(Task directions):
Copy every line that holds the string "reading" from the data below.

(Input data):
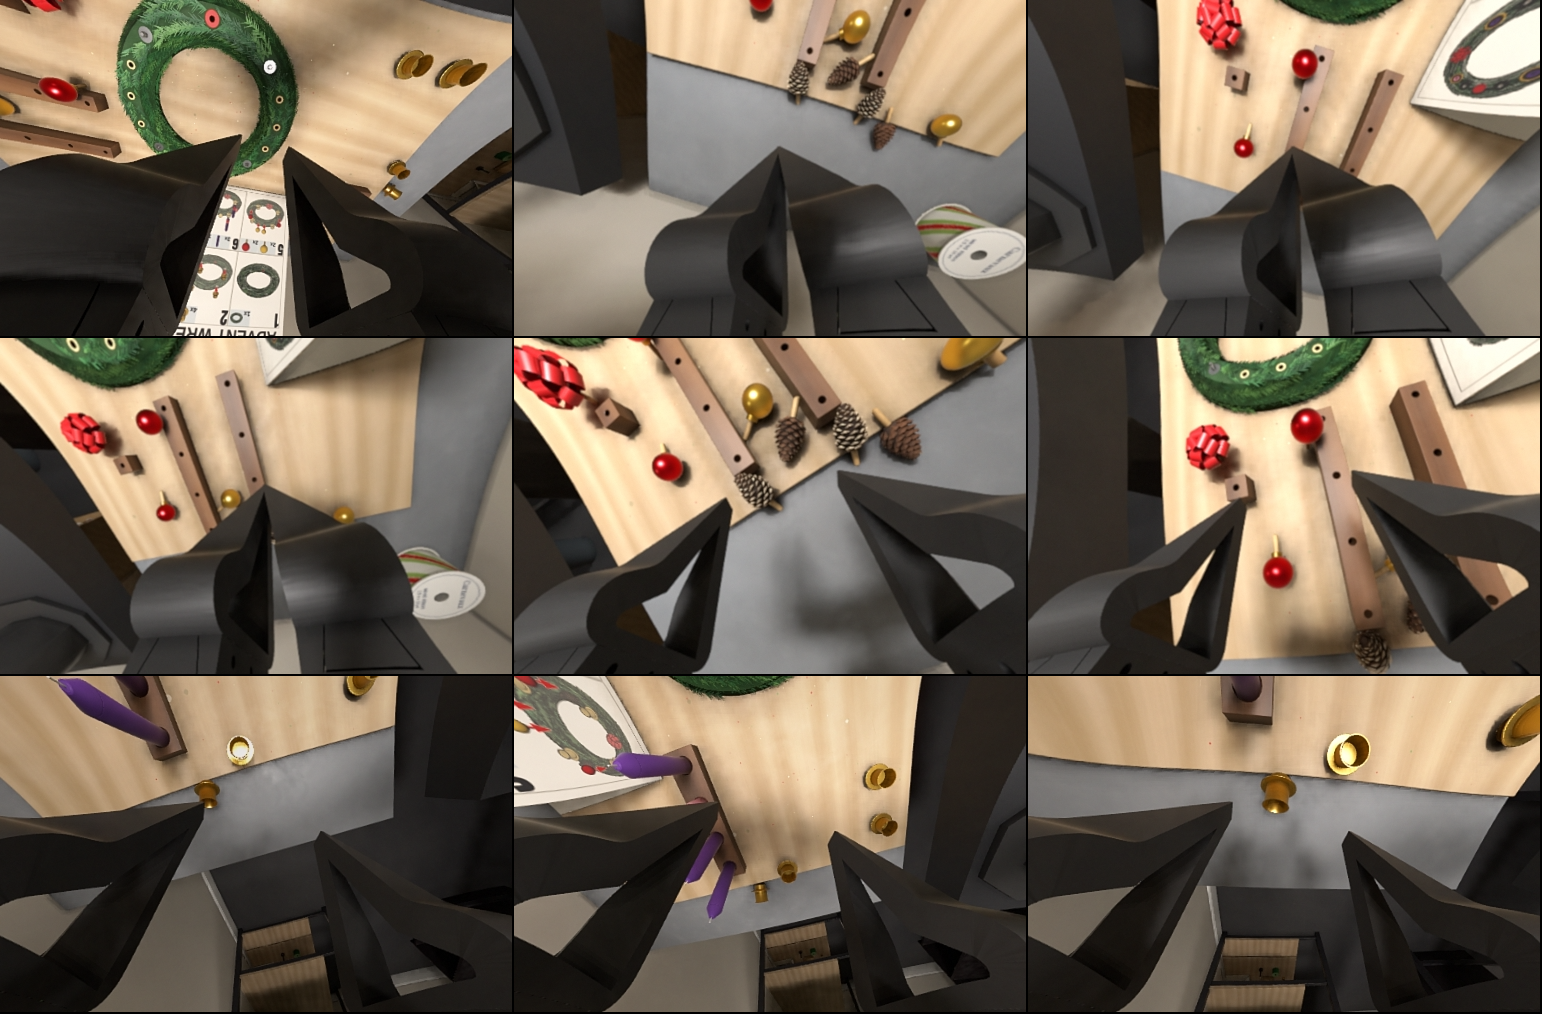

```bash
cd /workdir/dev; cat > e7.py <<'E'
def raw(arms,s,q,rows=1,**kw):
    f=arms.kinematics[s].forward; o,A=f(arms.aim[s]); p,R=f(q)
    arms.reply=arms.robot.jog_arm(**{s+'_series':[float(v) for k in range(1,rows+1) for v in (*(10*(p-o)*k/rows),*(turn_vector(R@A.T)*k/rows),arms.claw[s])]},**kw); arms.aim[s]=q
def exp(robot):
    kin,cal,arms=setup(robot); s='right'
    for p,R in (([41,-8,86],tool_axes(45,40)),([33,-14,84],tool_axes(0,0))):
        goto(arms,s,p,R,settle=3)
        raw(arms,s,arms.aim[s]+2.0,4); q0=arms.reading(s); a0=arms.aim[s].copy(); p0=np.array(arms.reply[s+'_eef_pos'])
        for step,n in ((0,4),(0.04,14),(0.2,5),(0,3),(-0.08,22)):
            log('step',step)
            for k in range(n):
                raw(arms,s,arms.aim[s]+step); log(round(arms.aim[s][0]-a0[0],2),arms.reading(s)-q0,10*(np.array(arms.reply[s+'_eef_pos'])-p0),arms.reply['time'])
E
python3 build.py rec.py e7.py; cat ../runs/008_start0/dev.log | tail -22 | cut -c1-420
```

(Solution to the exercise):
        raw(arms,s,arms.aim[s]+2.0,4); q0=arms.reading(s); a0=arms.aim[s].copy(); p0=np.array(arms.reply[s+'_eef_pos'])
                raw(arms,s,arms.aim[s]+step); log(round(arms.aim[s][0]-a0[0],2),arms.reading(s)-q0,10*(np.array(arms.reply[s+'_eef_pos'])-p0),arms.reply['time'])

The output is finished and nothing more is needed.